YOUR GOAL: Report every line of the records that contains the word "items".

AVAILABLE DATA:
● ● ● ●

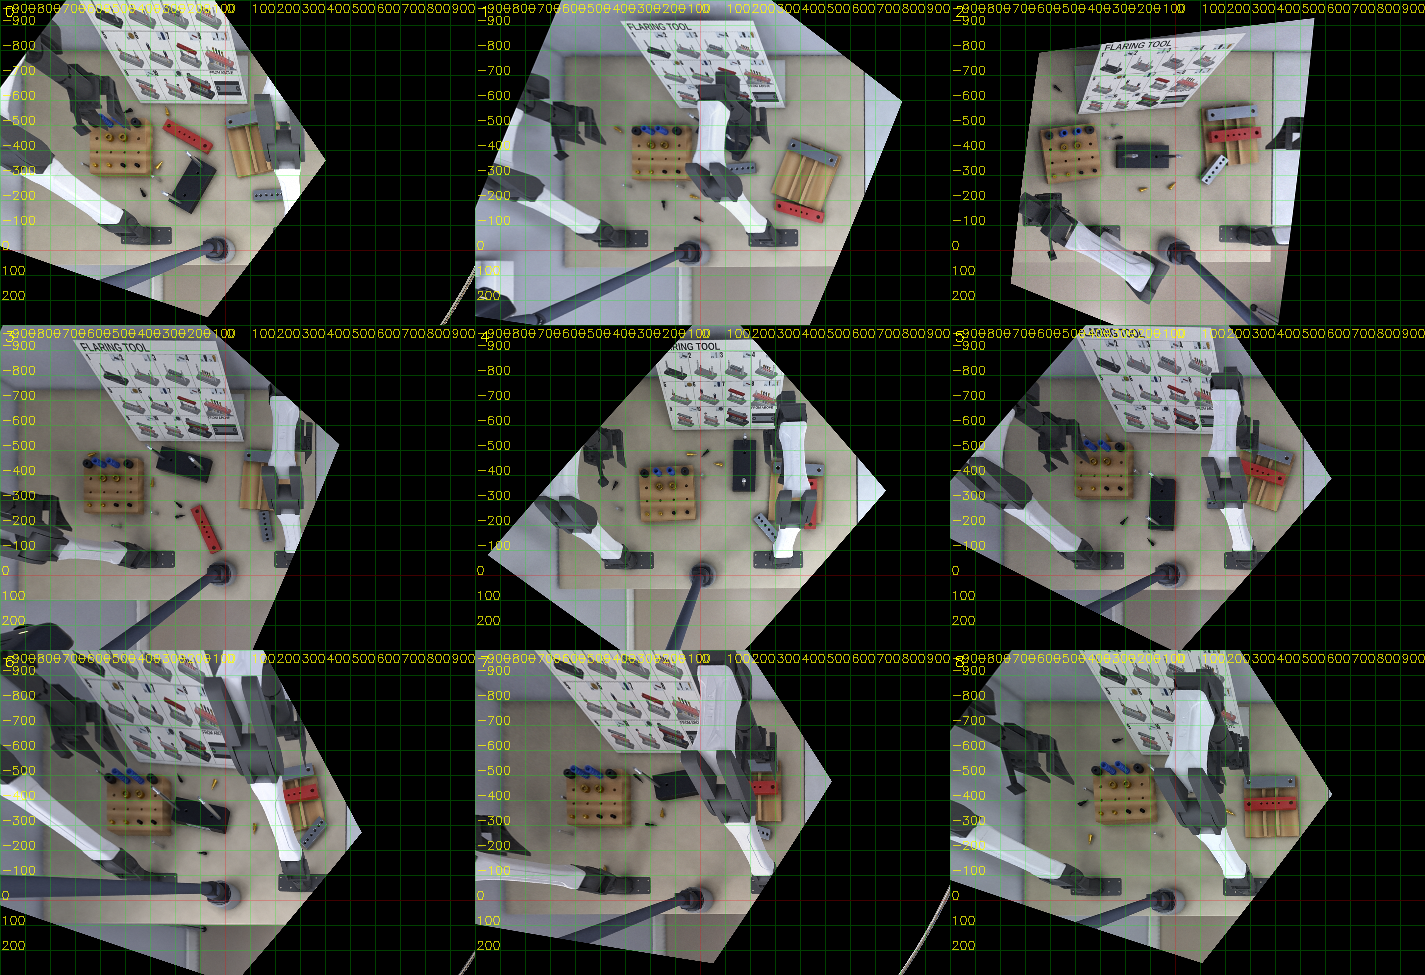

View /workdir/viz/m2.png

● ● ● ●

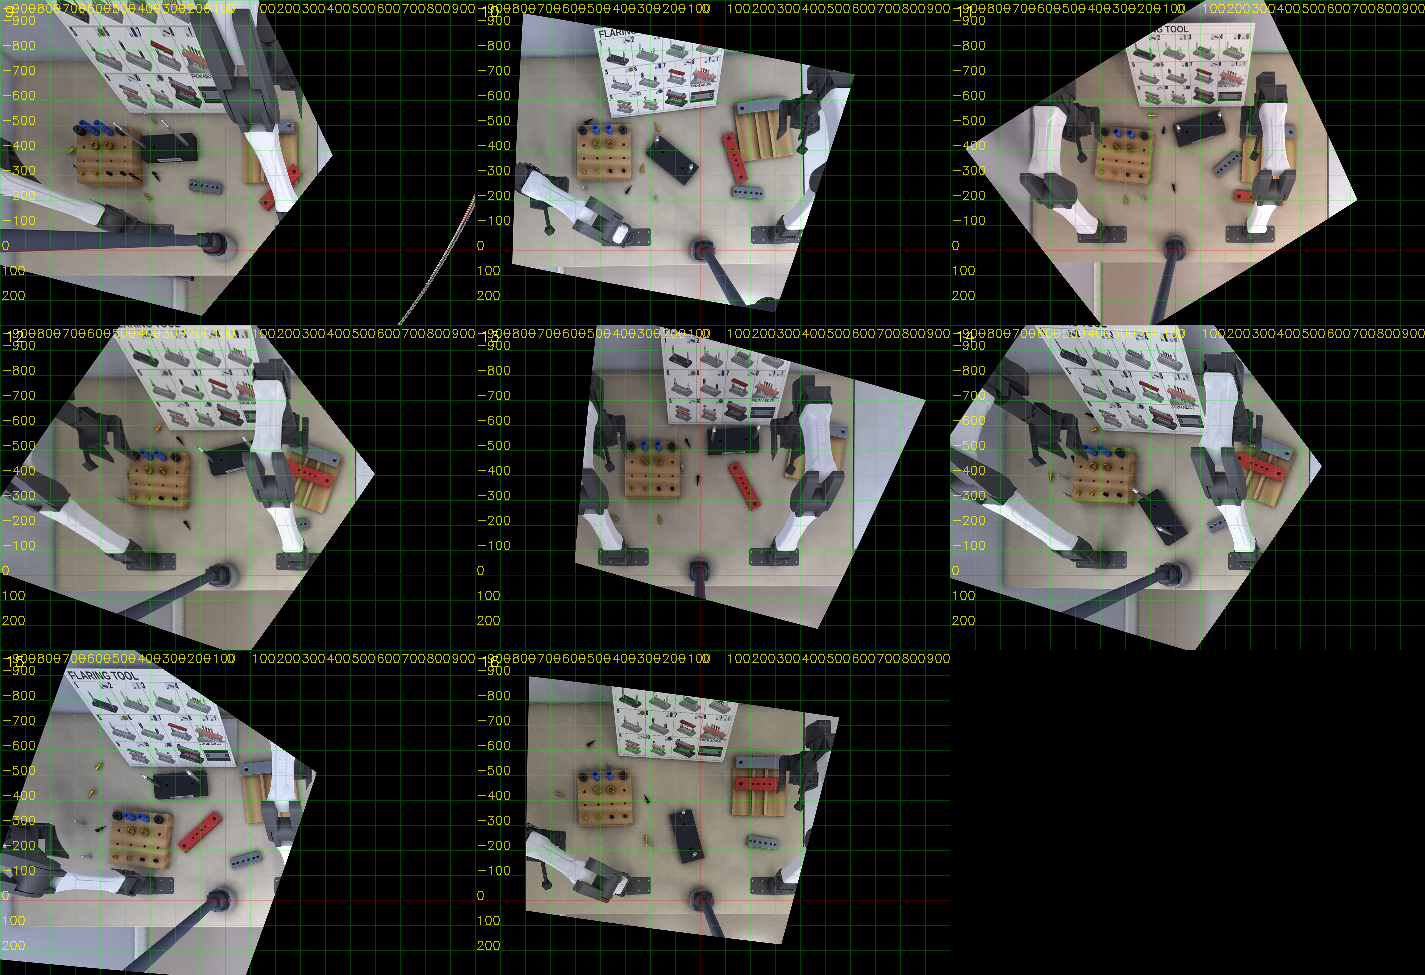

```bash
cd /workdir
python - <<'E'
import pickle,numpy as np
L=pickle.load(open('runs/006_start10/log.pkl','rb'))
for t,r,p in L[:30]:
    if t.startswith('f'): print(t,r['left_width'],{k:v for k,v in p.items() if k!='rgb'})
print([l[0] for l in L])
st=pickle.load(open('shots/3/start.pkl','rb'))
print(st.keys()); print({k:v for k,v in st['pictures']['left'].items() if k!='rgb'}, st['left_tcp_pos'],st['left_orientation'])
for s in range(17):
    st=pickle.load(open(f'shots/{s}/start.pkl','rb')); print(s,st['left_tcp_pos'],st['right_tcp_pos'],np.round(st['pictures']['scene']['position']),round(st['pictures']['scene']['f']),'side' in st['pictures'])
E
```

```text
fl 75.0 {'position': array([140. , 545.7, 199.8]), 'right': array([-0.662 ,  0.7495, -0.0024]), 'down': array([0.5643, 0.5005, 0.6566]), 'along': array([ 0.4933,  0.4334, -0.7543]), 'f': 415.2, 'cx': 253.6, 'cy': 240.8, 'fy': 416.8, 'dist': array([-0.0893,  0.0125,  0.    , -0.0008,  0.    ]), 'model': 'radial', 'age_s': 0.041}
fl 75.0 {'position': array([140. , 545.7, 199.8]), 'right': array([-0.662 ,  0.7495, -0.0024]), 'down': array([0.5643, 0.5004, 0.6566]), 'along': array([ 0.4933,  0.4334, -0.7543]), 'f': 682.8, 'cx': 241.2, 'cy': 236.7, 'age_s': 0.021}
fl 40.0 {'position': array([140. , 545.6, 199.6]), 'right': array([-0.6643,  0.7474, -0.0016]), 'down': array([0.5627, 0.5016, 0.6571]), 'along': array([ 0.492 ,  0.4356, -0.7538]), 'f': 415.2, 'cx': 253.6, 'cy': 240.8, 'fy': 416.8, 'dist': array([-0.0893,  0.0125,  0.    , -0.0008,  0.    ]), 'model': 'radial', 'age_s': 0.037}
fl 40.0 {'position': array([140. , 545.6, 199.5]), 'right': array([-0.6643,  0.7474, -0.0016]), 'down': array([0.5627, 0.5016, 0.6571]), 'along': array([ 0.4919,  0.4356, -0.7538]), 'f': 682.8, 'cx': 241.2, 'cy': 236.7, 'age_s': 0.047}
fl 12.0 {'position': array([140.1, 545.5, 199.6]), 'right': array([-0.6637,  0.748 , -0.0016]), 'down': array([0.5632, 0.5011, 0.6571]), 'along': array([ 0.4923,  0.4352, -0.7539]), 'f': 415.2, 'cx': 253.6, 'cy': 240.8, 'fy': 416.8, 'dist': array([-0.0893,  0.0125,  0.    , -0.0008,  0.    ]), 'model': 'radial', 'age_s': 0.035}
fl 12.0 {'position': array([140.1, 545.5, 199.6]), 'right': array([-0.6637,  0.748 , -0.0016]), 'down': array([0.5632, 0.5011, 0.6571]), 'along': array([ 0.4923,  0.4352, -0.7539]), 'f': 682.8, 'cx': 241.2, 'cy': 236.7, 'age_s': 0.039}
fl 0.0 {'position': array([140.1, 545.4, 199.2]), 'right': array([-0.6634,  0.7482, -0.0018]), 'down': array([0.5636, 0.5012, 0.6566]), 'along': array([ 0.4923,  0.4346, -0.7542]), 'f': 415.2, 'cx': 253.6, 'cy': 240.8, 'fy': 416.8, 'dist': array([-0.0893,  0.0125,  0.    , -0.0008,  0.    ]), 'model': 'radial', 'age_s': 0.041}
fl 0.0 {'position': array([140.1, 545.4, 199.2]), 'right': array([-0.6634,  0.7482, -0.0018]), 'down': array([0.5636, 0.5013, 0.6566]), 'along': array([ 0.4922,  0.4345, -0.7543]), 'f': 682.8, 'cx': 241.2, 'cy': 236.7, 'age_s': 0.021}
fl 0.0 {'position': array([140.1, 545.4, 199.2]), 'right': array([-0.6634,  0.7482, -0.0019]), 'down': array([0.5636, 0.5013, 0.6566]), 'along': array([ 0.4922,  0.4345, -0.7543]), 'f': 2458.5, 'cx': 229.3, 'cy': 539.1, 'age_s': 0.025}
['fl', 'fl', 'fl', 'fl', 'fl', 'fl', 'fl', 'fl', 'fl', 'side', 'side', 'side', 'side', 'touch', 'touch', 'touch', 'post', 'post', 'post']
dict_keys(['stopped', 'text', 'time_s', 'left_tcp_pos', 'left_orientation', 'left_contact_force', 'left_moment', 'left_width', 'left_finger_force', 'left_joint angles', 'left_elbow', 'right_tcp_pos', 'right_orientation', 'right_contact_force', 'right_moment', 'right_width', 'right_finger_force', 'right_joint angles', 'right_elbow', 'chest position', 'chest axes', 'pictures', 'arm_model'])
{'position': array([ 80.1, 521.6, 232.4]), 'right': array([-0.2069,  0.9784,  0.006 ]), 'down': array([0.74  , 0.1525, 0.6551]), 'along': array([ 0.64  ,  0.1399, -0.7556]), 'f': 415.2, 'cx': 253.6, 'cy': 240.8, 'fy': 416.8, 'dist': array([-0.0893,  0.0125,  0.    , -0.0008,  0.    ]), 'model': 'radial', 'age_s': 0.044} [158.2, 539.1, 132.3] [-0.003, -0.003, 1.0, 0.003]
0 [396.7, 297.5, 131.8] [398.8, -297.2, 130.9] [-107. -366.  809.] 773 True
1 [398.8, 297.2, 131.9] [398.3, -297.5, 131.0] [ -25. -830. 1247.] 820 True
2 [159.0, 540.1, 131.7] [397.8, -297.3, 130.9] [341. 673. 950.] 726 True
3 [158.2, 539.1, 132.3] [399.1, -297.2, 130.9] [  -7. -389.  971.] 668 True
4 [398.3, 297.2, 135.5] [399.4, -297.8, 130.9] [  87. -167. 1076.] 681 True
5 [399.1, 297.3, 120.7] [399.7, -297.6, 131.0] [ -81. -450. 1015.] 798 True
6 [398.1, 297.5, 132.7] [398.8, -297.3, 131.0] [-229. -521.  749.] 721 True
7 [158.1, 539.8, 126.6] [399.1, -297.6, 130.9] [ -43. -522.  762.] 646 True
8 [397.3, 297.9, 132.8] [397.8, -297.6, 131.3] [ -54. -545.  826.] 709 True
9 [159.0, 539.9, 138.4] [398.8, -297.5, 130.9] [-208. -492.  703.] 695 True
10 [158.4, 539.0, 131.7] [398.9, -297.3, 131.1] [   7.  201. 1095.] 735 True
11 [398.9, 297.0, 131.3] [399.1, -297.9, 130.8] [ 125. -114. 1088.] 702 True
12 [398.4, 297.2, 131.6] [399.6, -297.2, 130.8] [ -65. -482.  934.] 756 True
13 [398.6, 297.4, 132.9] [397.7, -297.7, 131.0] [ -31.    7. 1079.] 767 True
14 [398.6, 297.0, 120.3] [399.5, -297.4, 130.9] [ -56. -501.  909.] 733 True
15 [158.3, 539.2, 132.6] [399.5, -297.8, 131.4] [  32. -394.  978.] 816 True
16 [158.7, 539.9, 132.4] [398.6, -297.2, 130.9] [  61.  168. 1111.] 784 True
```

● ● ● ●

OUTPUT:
    if t.startswith('f'): print(t,r['left_width'],{k:v for k,v in p.items() if k!='rgb'})
print(st.keys()); print({k:v for k,v in st['pictures']['left'].items() if k!='rgb'}, st['left_tcp_pos'],st['left_orientation'])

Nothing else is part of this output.